Over and above this issue, employees
can sometimes irretrievably be
associated with the company for which
they work, particularly so if their work
requires them to be publically
recognised, on occasion, as being a
representative of that company.

Even though they may tweet in their own time from
the comfort of
their own
kitchen, the end
result will very
often be
indistinguishable in the mind of the
reader from other
communications normally seen from
that employee when on company
business.

For many, the fear is that
something tweeted or e-mailed might
be seen as being borderline libellous
but that gradation doesn’t exist – it
either is or isn’t libellous – and the
courts would be likely to take the view
that, if the intention of the author was
for the reader to think less of the
subject(s), that intention
would be more
important than the
words used.

Misuse of
information

Moreover, if the
communication
contains personal
comments, even if
they might not be
interpreted as being
defamatory, this may
be a misuse of
personal information
under article eight of
the Human Rights Act,
which is concerned
with protecting private
life.

Given the nature of social media,
this is a potential minefield for
companies big and small.

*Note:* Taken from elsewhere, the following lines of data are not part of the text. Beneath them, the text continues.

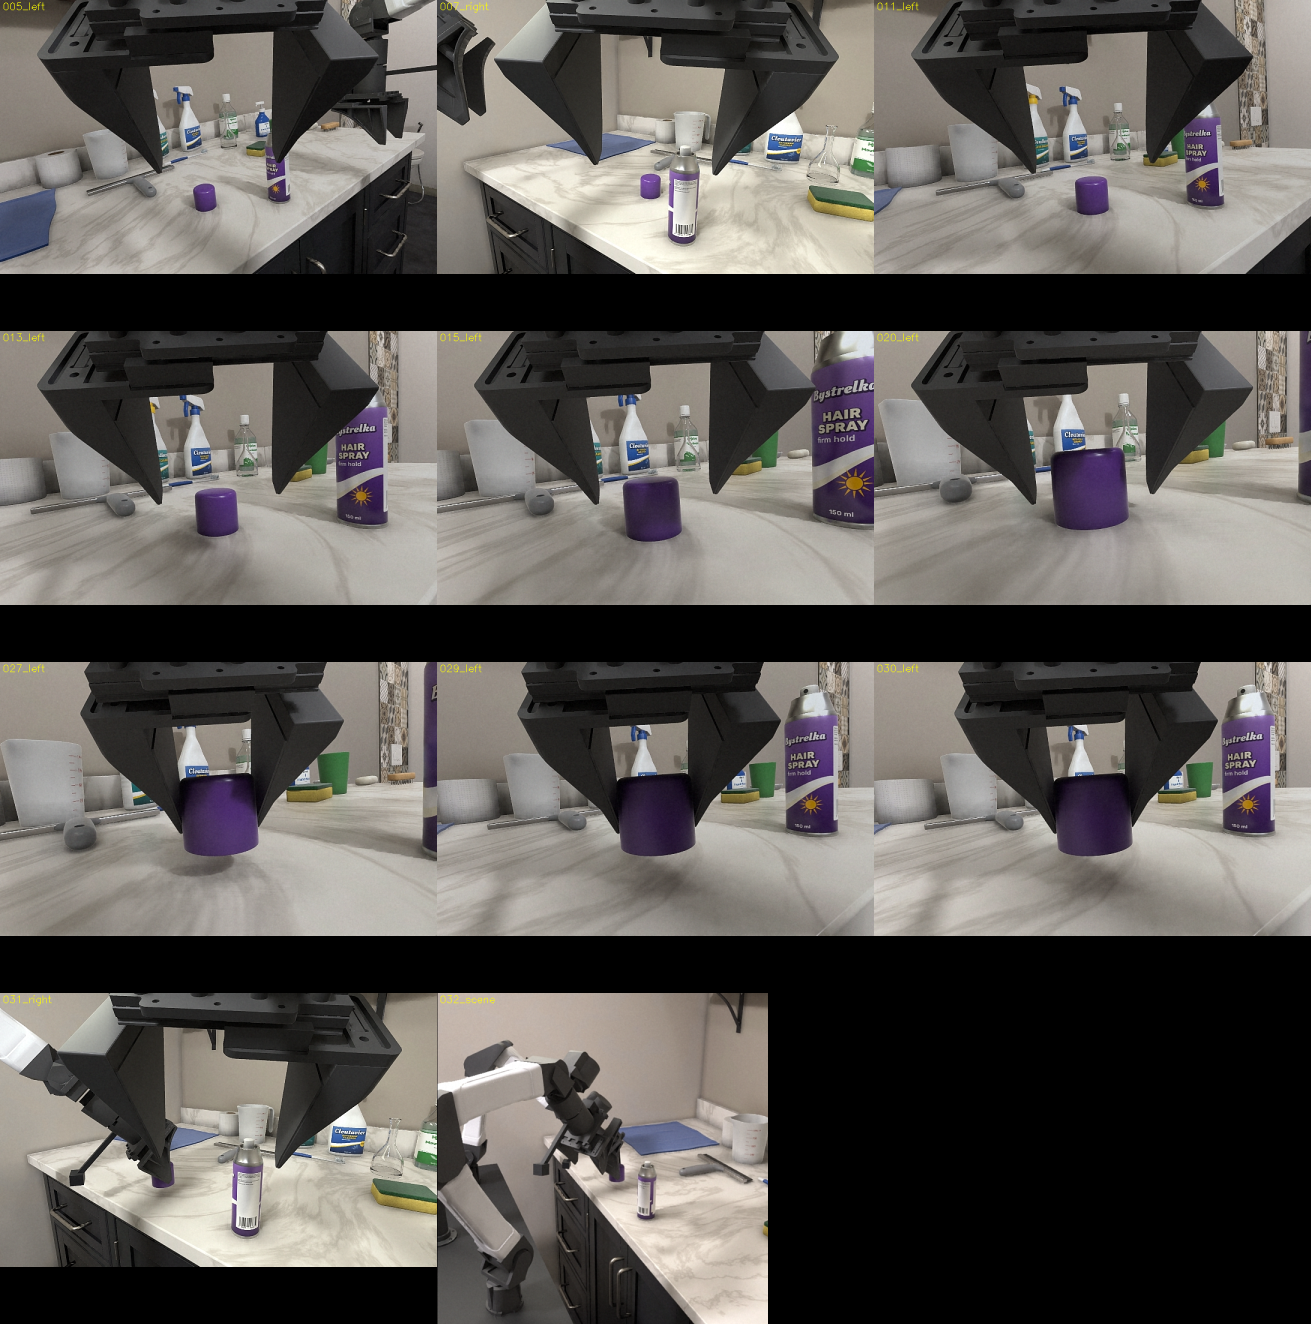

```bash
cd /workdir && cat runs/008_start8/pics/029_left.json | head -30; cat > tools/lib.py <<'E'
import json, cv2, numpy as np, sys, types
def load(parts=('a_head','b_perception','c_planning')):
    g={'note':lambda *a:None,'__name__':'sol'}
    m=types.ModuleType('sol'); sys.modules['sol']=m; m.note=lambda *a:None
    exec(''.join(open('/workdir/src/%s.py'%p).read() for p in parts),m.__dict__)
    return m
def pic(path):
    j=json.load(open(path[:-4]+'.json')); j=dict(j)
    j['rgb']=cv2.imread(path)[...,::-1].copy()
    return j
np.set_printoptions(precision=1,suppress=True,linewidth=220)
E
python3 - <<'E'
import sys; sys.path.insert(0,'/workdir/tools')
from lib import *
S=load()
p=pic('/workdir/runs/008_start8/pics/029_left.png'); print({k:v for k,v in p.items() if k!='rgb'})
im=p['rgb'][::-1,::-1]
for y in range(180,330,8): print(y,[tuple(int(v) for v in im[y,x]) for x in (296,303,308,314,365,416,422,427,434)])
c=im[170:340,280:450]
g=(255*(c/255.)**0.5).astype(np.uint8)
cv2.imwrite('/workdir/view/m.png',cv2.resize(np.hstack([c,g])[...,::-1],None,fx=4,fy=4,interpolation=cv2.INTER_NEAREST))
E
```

If tweets
cannot be retrieved, there is only the
option of stopping further tweets but
this is clearly akin to bolting horses
and closing the gate. The real problem
is that tweets are a form of publication
and while each retweet is separately
actionable, the presumption in law is
that tweets are expected to be
retweeted and therefore republished so
the responsibility for this lies with the
original author.

Should this happen in your
business, the immediate action,
following a timely arrest of the
situation, would be to issue a rapid
apology and a retraction of any such
message rather than any attempt to
brazen it out.

Of course, you may have some provision
in your employment contracts that
makes this a punishable offence but the real problems lie in two areas: first,
the individuals have to understand that
social media is not a fluffy never-never
land but an open communication
vehicle where all the same rules of
libel and public damage exist; and,
second, that each individual needs to
take ownership of the brand values
and execution of public relations for the company which
employs them.

We have spent the
last decade or more in
encouraging companies
to empower their
employees but we need,
with some urgency, to
make the limits and
boundaries of that
empowerment clear for
all employees while,
simultaneously,
encouraging a far
higher degree of
ownership of corporate
ethos.

If any of us is
unclear about the
changing influence the
internet is having on our business lives we should heed the
salutary tale of a friend whose
recruitment business has been almost
driven out of existence by the power
of LinkedIn which offers all its
subscribers the opportunity to search,
contact and compare possible
candidates for vacant positions
completely free.

In a recent survey of employers,
the first tool they used to compare
candidates was Facebook to see what
kind of information each candidate
had, perhaps naïvely, posted about him
or herself. Ibiza 2011 may seem a
distant memory for many of us but it
lives on in vivid colour on the internet!